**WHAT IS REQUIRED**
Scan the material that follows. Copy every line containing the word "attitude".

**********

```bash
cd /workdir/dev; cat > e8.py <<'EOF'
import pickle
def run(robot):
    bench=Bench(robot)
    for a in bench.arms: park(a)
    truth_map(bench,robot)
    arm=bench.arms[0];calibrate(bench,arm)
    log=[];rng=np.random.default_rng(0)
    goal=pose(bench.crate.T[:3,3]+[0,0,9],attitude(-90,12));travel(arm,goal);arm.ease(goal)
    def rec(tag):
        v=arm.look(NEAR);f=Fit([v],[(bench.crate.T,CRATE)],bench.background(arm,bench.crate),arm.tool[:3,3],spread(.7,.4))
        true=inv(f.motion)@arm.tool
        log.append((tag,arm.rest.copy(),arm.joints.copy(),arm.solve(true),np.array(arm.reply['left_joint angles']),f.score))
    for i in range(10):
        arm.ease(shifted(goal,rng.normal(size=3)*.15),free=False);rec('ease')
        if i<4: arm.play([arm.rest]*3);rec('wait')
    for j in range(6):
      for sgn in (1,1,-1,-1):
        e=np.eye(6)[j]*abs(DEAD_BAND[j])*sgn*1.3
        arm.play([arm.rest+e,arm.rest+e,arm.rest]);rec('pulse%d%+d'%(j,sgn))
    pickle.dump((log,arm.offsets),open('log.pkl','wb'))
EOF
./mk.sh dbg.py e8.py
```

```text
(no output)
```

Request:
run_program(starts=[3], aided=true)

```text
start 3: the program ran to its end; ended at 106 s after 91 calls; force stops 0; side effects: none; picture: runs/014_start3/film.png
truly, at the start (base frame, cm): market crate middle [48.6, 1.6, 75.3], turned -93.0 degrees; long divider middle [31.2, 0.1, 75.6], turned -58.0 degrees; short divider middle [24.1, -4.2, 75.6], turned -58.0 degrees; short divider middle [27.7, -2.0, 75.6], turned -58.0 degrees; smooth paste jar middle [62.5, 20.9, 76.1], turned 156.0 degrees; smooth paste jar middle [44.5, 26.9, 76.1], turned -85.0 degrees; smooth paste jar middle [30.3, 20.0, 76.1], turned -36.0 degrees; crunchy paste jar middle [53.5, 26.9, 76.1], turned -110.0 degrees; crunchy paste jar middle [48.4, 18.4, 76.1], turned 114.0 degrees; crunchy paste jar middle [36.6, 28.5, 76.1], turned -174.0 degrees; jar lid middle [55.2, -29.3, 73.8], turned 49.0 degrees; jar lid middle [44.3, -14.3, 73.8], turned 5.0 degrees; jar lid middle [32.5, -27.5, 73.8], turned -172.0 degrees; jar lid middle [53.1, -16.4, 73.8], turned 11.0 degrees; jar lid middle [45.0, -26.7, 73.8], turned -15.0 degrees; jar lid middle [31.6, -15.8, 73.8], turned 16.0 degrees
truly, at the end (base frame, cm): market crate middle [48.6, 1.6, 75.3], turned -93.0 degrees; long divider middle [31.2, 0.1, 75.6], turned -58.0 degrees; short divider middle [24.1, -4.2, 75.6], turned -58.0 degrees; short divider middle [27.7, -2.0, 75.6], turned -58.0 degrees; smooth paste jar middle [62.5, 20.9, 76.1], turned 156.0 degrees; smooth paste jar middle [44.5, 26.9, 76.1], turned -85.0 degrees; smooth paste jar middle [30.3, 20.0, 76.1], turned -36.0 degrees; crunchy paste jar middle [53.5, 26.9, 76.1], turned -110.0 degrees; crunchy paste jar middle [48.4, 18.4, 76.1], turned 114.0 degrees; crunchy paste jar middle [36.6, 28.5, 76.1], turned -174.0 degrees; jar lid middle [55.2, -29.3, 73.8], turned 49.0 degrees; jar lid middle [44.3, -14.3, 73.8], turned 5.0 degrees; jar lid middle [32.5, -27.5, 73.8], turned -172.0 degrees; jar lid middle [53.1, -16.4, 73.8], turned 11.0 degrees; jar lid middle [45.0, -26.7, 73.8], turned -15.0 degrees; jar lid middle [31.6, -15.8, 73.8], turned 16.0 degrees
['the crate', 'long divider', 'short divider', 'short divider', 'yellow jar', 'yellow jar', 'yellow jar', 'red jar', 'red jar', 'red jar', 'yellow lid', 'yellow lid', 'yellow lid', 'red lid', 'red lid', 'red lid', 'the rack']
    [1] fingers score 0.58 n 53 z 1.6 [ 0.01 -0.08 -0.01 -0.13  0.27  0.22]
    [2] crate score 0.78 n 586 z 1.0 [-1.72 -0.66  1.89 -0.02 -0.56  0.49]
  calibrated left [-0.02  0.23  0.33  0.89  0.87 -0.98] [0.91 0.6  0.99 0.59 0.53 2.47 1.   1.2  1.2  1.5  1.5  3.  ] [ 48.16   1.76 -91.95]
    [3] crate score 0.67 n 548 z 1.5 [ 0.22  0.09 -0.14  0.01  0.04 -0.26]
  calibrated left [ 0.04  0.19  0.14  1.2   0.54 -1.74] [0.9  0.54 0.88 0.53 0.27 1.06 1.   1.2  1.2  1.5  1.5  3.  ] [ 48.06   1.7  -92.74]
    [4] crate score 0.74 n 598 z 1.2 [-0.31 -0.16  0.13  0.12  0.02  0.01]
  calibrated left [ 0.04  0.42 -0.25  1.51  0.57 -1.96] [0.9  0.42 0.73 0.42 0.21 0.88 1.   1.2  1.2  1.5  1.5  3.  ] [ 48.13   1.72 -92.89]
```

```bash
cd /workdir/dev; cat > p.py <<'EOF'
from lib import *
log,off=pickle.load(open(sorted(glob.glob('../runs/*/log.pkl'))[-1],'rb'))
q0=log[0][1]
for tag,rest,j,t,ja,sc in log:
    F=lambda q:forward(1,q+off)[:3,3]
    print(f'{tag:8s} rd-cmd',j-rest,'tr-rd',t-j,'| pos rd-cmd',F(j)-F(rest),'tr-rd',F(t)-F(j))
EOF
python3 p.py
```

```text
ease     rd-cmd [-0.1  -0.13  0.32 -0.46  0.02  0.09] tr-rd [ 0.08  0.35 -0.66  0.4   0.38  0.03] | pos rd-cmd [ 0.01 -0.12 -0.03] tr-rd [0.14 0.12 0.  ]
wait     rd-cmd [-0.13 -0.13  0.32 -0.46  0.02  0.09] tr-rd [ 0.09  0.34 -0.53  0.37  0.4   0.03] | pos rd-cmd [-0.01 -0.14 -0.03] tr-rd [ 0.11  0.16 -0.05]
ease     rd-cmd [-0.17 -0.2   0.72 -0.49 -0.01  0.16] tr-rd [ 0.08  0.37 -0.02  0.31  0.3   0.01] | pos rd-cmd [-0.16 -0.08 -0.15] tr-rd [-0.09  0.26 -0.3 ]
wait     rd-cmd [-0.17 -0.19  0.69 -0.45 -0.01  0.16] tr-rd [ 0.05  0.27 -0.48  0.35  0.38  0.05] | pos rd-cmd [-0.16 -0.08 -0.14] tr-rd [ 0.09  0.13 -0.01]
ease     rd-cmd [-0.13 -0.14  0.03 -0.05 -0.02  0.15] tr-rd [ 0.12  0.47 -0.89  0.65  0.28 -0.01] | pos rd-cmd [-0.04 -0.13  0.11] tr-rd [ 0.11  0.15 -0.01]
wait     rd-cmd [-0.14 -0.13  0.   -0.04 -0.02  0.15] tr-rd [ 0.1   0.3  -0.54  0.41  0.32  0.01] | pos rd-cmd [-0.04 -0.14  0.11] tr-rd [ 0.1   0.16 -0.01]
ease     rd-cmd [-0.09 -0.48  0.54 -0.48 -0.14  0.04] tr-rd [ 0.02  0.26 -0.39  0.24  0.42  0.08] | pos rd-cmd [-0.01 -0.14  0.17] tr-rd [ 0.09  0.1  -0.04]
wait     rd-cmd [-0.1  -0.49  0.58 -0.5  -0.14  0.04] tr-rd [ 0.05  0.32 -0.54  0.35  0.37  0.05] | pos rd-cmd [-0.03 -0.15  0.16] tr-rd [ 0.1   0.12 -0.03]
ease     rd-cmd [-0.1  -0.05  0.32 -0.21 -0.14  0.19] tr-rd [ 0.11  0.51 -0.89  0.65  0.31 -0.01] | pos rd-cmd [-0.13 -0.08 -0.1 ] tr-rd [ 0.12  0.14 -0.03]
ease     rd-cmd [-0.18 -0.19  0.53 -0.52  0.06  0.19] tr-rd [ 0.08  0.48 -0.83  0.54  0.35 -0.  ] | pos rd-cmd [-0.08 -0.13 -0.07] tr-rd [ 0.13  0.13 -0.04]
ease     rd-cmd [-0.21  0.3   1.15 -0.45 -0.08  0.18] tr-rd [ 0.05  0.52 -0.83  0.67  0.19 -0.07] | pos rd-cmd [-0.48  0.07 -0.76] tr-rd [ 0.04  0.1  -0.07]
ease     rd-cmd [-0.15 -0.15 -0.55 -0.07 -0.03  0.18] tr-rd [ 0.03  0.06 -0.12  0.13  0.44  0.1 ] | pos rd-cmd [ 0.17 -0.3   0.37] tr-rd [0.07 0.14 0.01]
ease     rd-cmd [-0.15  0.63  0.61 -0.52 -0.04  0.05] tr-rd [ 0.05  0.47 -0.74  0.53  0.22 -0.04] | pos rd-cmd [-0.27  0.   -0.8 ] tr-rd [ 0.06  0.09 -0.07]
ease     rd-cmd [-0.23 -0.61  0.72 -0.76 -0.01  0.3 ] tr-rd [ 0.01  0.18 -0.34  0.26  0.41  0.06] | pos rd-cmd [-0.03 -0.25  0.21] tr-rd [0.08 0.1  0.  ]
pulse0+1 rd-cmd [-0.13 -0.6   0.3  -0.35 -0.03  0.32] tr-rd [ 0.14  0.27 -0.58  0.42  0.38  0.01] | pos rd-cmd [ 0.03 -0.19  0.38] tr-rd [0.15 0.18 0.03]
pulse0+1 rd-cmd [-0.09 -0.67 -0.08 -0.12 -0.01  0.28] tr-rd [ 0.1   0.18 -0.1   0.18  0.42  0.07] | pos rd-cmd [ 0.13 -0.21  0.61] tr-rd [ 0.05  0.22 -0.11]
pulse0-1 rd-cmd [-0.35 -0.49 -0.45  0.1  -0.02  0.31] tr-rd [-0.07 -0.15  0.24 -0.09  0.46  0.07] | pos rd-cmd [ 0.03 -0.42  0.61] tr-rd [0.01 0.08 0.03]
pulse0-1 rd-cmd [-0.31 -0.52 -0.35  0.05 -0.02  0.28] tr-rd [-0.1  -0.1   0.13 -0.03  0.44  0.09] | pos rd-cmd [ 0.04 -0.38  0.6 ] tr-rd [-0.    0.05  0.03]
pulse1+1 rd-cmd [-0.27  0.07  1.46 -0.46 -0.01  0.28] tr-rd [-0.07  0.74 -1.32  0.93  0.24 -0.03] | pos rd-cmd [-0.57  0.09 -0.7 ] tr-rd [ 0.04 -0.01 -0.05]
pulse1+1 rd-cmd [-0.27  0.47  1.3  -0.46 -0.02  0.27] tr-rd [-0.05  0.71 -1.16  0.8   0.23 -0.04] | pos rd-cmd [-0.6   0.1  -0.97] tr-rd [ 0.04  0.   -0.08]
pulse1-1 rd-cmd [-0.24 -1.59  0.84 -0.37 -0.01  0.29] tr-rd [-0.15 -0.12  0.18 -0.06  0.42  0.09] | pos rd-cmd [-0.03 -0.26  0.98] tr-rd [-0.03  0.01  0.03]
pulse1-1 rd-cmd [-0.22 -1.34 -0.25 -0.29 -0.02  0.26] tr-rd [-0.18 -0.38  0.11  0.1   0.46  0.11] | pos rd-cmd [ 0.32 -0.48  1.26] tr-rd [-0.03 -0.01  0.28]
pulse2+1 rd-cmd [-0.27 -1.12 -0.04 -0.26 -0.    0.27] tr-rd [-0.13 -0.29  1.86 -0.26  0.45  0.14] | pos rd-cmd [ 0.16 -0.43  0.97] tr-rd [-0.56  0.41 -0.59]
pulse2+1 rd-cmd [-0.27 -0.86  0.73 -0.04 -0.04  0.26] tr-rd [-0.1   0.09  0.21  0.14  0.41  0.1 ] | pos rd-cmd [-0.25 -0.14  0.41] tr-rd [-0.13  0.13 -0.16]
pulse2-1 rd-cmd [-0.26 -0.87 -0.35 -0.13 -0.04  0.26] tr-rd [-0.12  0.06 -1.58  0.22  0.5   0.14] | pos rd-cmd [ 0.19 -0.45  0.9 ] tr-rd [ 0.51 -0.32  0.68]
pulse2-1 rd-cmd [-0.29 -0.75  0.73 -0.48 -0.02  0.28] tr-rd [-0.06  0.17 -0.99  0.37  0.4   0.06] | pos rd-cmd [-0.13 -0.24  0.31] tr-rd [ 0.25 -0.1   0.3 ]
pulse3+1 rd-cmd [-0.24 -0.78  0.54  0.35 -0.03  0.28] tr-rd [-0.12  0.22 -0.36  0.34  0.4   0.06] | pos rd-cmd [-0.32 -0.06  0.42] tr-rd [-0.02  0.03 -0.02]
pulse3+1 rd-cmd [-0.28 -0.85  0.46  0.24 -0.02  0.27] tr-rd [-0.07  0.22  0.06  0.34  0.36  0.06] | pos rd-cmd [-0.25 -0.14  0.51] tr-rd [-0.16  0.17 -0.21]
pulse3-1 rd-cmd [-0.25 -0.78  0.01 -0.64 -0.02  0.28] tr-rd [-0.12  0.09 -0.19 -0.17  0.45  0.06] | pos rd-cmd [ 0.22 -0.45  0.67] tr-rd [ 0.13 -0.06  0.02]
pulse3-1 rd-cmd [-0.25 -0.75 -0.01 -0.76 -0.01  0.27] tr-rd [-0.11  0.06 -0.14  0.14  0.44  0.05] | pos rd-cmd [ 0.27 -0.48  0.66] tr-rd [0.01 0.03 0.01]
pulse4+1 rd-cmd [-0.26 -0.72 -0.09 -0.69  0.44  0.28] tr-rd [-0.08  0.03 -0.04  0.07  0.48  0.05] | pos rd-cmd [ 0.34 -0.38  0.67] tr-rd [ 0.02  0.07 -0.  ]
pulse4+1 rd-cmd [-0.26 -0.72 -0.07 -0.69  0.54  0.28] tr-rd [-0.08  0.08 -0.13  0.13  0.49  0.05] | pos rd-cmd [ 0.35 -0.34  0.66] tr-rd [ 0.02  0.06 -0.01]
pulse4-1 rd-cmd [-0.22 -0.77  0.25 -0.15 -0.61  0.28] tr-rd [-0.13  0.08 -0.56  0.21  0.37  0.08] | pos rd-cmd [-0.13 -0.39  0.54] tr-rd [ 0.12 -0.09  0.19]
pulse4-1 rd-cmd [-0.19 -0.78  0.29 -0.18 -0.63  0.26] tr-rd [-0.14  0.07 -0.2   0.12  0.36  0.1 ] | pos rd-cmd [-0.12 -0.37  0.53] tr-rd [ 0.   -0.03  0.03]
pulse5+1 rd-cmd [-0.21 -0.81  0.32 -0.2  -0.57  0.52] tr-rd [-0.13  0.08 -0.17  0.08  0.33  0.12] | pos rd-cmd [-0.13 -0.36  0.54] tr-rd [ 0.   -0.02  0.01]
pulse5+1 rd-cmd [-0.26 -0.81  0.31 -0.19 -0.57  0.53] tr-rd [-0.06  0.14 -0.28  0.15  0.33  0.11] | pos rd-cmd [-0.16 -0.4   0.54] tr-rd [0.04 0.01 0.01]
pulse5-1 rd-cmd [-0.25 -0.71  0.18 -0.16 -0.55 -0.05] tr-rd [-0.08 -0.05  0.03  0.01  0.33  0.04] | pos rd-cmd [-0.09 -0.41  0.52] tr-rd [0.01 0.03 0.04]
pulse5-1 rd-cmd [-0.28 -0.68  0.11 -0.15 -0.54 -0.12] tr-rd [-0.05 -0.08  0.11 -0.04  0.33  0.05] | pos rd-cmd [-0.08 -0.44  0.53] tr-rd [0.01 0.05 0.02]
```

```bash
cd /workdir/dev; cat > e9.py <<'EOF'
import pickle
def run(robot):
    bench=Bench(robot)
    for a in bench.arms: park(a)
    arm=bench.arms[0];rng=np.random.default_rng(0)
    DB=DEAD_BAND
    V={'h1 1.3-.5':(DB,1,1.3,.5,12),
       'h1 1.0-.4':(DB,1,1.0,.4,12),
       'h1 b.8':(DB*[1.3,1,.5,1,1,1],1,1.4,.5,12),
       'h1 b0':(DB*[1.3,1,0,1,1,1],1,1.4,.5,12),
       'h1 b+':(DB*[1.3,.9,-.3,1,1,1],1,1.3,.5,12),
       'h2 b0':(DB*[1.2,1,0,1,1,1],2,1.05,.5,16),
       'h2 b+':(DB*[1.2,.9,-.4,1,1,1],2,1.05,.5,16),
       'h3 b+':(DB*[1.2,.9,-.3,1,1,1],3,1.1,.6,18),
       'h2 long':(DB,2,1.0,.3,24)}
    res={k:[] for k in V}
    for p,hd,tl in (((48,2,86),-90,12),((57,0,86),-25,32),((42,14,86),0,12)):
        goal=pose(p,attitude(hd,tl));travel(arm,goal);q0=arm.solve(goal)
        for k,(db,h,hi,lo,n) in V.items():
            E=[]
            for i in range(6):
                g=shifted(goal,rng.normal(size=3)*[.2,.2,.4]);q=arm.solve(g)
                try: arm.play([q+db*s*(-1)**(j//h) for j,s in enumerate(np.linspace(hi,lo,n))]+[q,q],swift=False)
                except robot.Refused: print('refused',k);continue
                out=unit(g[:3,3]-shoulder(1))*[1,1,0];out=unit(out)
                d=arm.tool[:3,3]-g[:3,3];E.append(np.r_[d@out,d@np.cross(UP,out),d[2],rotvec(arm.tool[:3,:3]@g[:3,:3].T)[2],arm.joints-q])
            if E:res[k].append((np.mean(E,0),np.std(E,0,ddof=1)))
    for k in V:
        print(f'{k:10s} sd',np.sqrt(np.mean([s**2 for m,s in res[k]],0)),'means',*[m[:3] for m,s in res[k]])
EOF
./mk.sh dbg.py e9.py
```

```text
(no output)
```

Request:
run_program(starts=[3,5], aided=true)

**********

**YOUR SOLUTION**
    goal=pose(bench.crate.T[:3,3]+[0,0,9],attitude(-90,12));travel(arm,goal);arm.ease(goal)
        goal=pose(p,attitude(hd,tl));travel(arm,goal);q0=arm.solve(goal)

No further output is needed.